The move, according to Haim Gutin, Israel’s tourism commissioner for North and South America, could increase the number of flights, cut airfare in half and attract another 500,000 tourists.

“We now have to market [the deal] to the different airlines,” he said. “It is our hope that by next year there will be open skies from Europe to Israel. But it has nothing to do with the United States.”

The government’s decision to ratify the agreement sparked a two-day strike by unions of El Al and two smaller Israeli airlines, Arkia and Israir. The strike ended when the Israeli Finance Ministry agreed to pick up an increased share of the airlines’ security costs. The Histadrut, Israel’s major labor federation, said the state would now pay 97.5 percent of Israeli airlines’ security costs, up from the 70 percent it had been paying.

Darryl Jenkins, president of the American Aviation Institute, a private think tank, said such agreements do result in “more traffic in and out of the country.

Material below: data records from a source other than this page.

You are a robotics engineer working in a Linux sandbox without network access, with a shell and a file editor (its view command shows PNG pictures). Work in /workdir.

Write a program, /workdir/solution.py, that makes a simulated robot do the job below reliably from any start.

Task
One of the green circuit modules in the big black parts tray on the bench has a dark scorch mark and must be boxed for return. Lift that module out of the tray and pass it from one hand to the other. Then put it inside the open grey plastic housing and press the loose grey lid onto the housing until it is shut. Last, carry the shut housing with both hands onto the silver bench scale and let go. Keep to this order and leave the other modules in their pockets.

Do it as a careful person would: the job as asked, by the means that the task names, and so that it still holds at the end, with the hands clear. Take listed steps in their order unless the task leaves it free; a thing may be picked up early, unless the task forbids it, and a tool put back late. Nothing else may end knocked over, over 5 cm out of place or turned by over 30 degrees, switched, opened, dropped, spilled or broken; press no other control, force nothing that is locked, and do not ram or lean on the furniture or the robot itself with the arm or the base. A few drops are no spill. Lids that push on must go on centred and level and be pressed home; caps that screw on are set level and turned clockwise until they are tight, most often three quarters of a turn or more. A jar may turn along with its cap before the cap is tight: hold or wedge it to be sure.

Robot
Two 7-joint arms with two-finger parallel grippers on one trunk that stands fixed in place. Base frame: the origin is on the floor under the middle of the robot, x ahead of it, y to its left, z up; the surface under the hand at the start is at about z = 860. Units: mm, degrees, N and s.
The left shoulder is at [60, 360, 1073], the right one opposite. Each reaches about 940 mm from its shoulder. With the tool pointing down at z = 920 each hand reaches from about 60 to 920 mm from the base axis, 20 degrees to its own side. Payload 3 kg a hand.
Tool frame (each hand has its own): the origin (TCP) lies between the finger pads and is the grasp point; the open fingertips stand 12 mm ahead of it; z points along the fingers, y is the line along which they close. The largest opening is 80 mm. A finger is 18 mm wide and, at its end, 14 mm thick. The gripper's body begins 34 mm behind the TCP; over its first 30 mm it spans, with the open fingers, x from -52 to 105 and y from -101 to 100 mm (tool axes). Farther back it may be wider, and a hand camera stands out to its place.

It allows airlines to fly as many flights into the country as the airport can handle without any restrictions.

“As the frequency of flights increases, you get lower prices,” he said. “And that’s good for consumers.”

Before entering into the agreement with the Finance Ministry, El Al Israel Airlines had issued a statement saying the agreement provided “unfair competition” to the Israeli aviation industry. It noted that most other airlines are part of a large international airline alliance that El Al has been excluded from “for obvious political reasons.”

“The fact that we are not able to join an alliance severely restricts our global operations and destinations served,” the statement continued. “An airline alliance can be compared to having one airline with thousands of aircraft, whereby all Israeli carriers have a combined total of less than 50 aircraft.”

Jenkins agreed that Israeli airlines are at a disadvantage because of their exclusion from the international airline alliance.

“If you are part of an alliance, it gives you a large number of destinations you fly to without having to increase your fleet by one plane because you are able to put your flight code on everyone in the alliance,” he said. “It’s a marketing arrangement. So if El Al had a codeshare with Jet Blue, I could fly from Israel to New York on El Al and then anywhere in the U.S. on Jet Blue with the same ticket. So it’s more convenient, you don’t have to recheck your bags, it’s easier to book, and you can use your frequent flier miles on any airline in the alliance.”

A spokeswoman for El Al said she could not comment on the Open Skies Agreement beyond what was contained in the airline’s earlier statement. In that statement, El Al had pointed out that anti-trust laws in Israel are “much stricter than in European countries, making it almost impossible for El Al to maintain codeshare agreements with the same flexibility enjoyed by European carriers.”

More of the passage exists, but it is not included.